By David Eggert, Associated Press

LANSING (AP) - A major data center developer said it will expand into Michigan after securing tax breaks approved late Tuesday by lawmakers and that are expected to be signed into law.

The legislation exempts Nevada-based Switch and its "co-located" clients from paying sales or use taxes on servers, computers and other equipment for 20 years at a planned mega-data center campus near Grand Rapids. The tax incentives also will be available to about 40 existing Internet data centers in Michigan.

The data center industry, as a whole, must add 400 jobs by 2022 and a total of 1,000 jobs by 2026 for the tax exemptions to continue under amended bills passed 61-46 in the House and 26-12 in the Senate at the end of lengthy sessions.

Switch, which has more than 8 million square feet of data centers in Las Vegas and Reno, will make Michigan the site of its first facility in the eastern United States. The company in November announced plans to build a 2 million-square-foot "Supernap" campus in Gaines Township contingent on approval of tax breaks it were needed to even the playing field with 22 other states.

Switch said construction planning and work will begin immediately. The data center, which is to be based in a pyramid-shaped building that once housed officer furniture maker Steelcase's research facility, will be operational by the end of 2016.

"We look forward to working in partnership with Michigan to attract the largest companies in the world to the Switch ecosystem here in the Great Lakes State," Adam Kramer, Switch's executive vice president of strategy, said in a statement.

Switch's 1,000 clients include eBay, Google and Amazon. The demand for data centers, especially large ones, is being fueled by cloud computing and an increasing reliance on outside firms to provide computer infrastructure for businesses because of cost, security and other reasons.

"There's nothing certain in this world except that data is growing faster than anything on the planet," said Rep. Jim Townsend, D-Royal Oak.

Rep. Rob VerHeulen, R-Walker, said Michigan "has a unique opportunity to compete for high-tech, well-paying jobs in an emerging industry."

Opponents said the legislation unfairly favors data centers at the expense of other companies. They said it flies in the face of Michigan's recent elimination of film industry tax incentives, and they noted how the state faced budget problems this year due to billions of dollars in business tax credits that were awarded under a former economic development program.

"To pick and choose the property that is exempt is to leave every other taxpayer, every other loyal taxpayer, without the political muscle to extract an exemption for themselves to wonder who is representing them and why they must carry the cost of government," said Rep.
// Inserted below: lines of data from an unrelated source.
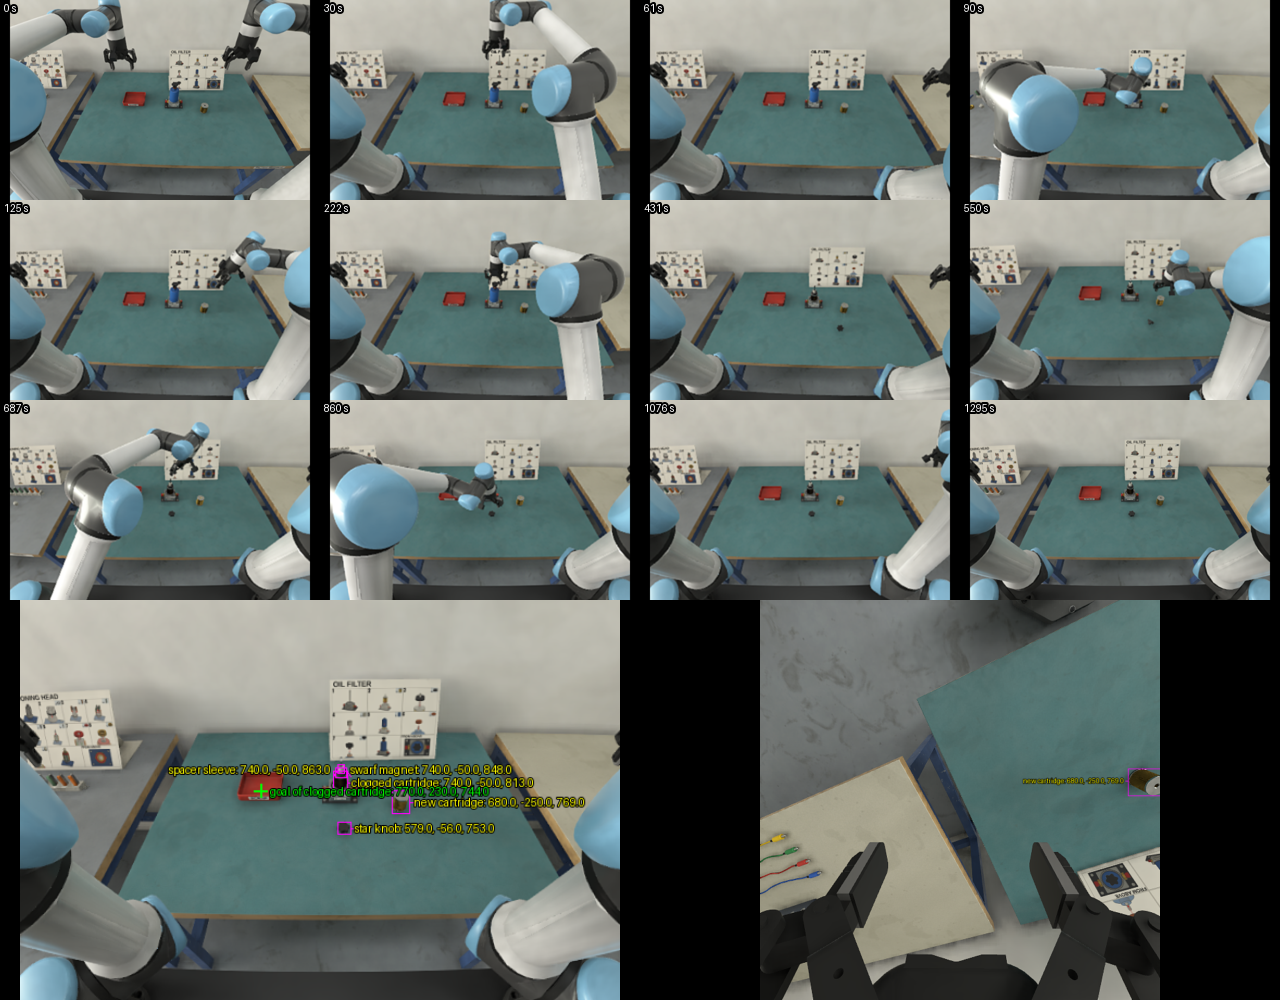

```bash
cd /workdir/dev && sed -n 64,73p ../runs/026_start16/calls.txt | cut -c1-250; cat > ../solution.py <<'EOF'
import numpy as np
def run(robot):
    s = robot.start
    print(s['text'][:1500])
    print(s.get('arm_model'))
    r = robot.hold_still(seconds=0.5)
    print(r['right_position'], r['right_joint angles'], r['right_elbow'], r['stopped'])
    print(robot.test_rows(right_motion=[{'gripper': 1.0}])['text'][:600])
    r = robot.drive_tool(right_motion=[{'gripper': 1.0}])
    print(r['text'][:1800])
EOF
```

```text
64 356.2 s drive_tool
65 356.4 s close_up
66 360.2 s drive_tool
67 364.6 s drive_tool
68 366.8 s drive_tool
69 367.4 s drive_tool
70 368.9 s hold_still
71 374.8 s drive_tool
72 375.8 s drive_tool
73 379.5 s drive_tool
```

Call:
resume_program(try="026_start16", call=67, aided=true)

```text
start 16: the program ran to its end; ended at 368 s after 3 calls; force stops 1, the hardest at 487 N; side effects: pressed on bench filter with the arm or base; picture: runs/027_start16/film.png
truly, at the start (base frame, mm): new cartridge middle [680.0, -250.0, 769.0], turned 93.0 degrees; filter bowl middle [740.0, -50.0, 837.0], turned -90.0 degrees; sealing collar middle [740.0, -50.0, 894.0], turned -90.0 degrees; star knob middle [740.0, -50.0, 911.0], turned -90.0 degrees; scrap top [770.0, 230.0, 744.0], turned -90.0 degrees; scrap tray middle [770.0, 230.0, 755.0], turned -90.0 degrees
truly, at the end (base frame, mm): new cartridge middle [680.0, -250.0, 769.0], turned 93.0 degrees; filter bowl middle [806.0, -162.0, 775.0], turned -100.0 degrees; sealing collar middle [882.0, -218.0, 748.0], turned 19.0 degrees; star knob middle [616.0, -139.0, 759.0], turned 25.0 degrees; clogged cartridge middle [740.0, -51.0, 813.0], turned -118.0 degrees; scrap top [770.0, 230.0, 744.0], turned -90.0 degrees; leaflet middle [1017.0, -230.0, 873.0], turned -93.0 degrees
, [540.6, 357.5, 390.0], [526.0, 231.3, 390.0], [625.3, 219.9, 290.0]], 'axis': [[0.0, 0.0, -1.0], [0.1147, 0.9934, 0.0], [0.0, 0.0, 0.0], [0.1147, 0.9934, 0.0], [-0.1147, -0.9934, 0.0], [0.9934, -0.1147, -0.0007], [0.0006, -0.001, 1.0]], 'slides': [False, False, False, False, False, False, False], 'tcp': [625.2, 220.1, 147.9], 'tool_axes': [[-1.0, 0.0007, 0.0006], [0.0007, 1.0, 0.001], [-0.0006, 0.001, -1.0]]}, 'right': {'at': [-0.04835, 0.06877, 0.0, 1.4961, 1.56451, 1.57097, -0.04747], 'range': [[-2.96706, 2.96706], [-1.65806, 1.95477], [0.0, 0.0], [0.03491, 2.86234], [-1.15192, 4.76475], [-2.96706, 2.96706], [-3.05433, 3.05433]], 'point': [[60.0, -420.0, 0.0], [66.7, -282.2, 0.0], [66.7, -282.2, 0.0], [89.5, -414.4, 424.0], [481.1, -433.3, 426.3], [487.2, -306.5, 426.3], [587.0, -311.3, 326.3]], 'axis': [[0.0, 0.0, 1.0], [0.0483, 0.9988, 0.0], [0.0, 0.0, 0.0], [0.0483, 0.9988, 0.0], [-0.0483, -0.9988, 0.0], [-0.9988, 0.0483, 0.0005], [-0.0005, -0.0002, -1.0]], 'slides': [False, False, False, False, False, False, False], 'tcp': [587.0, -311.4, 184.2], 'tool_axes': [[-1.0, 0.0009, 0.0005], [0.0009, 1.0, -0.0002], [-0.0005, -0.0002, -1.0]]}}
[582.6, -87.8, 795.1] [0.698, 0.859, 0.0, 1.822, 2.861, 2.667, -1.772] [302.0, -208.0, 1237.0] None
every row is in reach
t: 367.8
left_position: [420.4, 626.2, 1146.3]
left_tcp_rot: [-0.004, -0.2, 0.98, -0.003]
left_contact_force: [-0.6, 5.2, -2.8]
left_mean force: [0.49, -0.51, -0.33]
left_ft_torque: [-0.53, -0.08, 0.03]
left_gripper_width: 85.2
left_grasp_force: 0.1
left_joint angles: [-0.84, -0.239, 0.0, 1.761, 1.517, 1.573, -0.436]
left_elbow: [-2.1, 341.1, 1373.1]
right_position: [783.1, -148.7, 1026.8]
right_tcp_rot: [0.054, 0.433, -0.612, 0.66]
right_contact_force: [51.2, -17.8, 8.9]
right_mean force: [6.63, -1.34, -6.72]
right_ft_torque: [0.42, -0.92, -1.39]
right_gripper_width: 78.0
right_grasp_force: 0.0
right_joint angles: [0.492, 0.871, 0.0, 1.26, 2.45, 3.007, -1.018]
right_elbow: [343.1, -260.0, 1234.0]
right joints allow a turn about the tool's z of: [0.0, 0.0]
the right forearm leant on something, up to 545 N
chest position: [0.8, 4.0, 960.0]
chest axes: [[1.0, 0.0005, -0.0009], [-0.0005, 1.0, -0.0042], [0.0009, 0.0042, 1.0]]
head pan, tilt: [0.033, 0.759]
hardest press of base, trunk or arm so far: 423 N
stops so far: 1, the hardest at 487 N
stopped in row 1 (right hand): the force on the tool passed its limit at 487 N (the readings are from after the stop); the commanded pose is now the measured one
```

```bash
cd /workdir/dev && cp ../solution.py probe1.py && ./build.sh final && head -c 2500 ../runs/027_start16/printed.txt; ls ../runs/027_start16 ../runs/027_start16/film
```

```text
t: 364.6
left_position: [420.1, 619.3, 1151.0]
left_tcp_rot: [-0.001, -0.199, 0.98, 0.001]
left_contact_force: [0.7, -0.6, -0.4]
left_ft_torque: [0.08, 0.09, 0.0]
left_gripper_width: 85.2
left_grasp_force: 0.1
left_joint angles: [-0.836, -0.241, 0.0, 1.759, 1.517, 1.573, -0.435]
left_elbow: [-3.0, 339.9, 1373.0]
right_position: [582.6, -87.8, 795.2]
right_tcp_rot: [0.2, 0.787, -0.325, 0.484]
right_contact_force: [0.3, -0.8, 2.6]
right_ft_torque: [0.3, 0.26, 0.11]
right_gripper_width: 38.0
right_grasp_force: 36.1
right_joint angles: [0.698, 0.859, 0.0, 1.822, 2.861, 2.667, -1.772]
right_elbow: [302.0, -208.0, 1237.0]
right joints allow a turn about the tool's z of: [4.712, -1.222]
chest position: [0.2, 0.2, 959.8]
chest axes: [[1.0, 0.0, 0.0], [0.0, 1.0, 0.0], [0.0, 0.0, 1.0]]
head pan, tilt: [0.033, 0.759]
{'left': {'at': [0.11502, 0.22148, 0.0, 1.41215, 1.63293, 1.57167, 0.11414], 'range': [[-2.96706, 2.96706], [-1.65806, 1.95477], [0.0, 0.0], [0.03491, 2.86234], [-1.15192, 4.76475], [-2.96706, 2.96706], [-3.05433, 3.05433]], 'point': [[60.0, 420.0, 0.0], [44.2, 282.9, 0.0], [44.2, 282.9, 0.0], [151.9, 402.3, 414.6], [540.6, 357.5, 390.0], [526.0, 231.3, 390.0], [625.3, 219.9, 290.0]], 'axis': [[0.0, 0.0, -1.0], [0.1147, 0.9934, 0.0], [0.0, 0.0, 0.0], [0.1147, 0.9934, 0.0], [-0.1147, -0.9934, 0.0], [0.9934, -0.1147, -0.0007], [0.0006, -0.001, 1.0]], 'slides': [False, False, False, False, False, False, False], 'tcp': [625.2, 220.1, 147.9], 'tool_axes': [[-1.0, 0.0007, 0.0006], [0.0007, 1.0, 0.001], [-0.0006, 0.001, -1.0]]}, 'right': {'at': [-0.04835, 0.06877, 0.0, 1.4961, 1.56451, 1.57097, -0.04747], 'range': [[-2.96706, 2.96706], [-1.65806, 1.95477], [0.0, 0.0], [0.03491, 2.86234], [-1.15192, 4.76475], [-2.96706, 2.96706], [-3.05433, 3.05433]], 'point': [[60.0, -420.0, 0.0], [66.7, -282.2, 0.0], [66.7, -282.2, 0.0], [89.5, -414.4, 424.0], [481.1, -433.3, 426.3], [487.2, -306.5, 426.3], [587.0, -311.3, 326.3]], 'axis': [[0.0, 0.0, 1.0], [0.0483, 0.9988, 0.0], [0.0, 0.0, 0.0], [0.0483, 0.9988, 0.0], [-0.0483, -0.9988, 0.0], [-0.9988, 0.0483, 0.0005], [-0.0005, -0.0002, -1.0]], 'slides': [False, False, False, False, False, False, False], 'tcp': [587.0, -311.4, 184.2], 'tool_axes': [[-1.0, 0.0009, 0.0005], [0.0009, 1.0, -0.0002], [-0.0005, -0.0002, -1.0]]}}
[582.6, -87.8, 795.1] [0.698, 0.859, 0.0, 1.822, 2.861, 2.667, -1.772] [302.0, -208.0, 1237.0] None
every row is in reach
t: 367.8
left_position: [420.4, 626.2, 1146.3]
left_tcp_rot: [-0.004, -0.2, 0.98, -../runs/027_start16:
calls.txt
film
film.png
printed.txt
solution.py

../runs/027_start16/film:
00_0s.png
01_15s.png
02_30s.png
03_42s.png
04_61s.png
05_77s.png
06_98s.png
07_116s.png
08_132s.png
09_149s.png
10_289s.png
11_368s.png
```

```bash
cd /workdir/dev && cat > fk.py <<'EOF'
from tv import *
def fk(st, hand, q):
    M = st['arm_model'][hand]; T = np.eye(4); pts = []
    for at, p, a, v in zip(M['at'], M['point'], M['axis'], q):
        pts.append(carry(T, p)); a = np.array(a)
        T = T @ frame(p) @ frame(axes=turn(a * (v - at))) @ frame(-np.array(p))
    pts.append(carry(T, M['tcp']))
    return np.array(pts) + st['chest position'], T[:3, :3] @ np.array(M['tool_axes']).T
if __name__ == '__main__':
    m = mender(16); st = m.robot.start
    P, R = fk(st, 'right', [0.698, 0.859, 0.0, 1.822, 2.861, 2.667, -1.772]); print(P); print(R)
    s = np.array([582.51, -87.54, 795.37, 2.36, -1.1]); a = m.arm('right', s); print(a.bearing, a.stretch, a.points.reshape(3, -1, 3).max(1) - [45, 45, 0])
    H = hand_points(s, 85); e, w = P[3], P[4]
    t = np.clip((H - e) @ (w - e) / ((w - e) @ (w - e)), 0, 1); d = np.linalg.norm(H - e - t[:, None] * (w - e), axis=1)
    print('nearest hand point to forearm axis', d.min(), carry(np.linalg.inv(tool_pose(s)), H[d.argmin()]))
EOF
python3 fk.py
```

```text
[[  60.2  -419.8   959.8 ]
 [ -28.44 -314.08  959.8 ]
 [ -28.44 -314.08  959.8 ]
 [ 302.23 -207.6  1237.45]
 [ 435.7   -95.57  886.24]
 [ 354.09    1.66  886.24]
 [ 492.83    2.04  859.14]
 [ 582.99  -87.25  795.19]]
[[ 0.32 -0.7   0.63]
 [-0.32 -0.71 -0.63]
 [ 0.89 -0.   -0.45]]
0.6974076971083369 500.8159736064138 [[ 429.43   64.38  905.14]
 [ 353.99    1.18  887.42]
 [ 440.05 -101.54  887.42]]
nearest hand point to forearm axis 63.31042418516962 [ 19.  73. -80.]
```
Earl Poleski, R-Jackson.

He said to support the bills is to acknowledge that majority Republicans' passage in the past five years of a corporate income tax overhaul, reduced equipment taxes, right-to-work laws and other business-friendly policies is "inadequate."

"We owe greater diligence to our Michigan taxpayers and we should have greater confidence in the cards we hold not to fold at the first raise," Poleski said.

Switch estimates the campus will employ at least 1,000 workers and spend $5 billion over 10 years. The minimum starting wage is $15 an hour plus benefits. Most jobs pay between $60,000 and $200,000.

The nonpartisan House Fiscal Agency projects a $13 million annual loss in revenue from current data centers, not including any co-located businesses that also will qualify for the preferential tax treatment and the possibility that existing companies will spin off their data departments into subsidiaries in an attempt to obtain the tax breaks.

In the House, 32 Republicans and 29 Democrats backed the bills while 28 Republicans and 17 Democrats opposed them. In the Senate, 21 Republicans and five Democrats voted yes, and six from each party voted no.